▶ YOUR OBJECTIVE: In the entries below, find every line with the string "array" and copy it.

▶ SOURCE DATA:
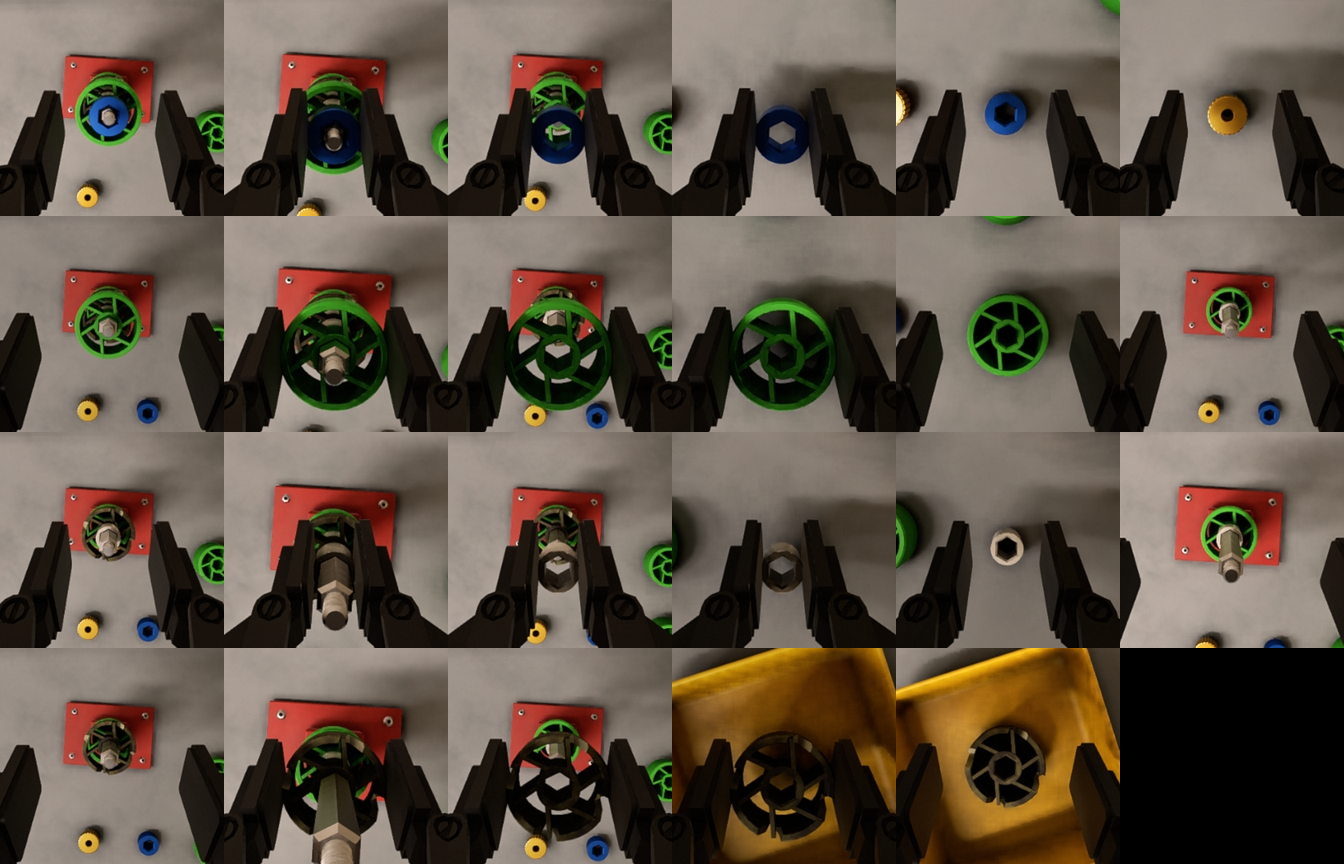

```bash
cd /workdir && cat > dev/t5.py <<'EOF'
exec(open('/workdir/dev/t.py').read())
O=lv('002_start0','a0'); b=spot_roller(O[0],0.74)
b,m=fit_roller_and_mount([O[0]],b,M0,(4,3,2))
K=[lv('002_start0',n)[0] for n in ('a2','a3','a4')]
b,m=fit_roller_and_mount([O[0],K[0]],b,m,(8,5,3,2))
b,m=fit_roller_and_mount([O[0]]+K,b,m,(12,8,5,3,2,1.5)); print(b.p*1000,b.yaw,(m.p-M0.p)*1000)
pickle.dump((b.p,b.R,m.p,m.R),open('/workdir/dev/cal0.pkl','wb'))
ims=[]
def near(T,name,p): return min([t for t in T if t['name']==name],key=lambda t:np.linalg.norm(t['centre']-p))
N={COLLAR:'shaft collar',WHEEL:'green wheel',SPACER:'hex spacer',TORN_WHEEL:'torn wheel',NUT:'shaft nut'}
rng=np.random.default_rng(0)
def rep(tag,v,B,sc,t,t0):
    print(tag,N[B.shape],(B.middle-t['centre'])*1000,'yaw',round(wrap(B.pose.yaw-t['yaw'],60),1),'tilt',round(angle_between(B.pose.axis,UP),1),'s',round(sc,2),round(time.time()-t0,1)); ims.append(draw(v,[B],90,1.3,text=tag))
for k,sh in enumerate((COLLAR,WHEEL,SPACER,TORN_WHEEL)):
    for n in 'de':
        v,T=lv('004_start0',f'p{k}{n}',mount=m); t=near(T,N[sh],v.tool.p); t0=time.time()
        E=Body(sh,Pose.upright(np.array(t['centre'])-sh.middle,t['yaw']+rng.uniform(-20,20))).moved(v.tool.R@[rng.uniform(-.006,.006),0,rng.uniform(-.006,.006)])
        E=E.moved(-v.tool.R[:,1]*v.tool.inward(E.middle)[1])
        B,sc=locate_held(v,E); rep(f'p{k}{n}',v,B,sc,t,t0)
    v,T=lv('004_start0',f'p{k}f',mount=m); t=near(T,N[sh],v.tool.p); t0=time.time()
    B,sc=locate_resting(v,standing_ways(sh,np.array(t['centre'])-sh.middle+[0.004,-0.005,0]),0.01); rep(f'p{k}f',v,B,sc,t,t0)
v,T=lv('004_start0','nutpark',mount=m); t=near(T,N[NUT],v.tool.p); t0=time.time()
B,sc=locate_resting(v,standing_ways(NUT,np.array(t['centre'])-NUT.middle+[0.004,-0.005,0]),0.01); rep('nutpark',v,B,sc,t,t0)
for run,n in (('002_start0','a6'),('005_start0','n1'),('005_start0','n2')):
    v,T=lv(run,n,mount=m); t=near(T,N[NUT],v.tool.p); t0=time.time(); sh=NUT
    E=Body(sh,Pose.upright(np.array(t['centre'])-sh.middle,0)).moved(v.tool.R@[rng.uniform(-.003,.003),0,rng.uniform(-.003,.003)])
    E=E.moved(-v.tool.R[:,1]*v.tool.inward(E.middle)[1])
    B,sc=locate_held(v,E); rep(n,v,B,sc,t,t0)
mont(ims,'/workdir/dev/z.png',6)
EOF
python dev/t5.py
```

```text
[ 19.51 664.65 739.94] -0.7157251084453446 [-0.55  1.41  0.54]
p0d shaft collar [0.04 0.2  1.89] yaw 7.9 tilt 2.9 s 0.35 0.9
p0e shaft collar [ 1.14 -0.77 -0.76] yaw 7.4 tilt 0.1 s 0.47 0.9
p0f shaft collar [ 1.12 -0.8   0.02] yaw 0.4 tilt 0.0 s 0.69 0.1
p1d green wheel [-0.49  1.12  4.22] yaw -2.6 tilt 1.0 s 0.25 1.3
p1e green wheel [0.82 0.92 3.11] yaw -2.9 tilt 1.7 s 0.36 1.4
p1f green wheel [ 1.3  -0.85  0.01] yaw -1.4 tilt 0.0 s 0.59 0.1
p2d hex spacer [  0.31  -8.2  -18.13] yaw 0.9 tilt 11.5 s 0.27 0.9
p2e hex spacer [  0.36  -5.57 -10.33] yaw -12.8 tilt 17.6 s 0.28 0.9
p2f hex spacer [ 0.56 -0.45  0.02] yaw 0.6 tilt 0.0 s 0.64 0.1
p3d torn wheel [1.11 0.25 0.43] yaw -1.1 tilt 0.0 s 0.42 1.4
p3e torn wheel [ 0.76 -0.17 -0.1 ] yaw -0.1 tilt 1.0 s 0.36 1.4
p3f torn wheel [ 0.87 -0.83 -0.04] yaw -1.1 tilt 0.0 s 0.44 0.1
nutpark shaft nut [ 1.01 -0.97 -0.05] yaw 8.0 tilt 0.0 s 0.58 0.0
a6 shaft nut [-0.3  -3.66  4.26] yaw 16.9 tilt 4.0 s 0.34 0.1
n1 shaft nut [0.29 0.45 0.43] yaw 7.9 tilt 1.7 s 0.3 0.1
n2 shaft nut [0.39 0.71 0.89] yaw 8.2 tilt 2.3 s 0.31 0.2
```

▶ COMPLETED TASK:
        E=Body(sh,Pose.upright(np.array(t['centre'])-sh.middle,t['yaw']+rng.uniform(-20,20))).moved(v.tool.R@[rng.uniform(-.006,.006),0,rng.uniform(-.006,.006)])
    B,sc=locate_resting(v,standing_ways(sh,np.array(t['centre'])-sh.middle+[0.004,-0.005,0]),0.01); rep(f'p{k}f',v,B,sc,t,t0)
B,sc=locate_resting(v,standing_ways(NUT,np.array(t['centre'])-NUT.middle+[0.004,-0.005,0]),0.01); rep('nutpark',v,B,sc,t,t0)
    E=Body(sh,Pose.upright(np.array(t['centre'])-sh.middle,0)).moved(v.tool.R@[rng.uniform(-.003,.003),0,rng.uniform(-.003,.003)])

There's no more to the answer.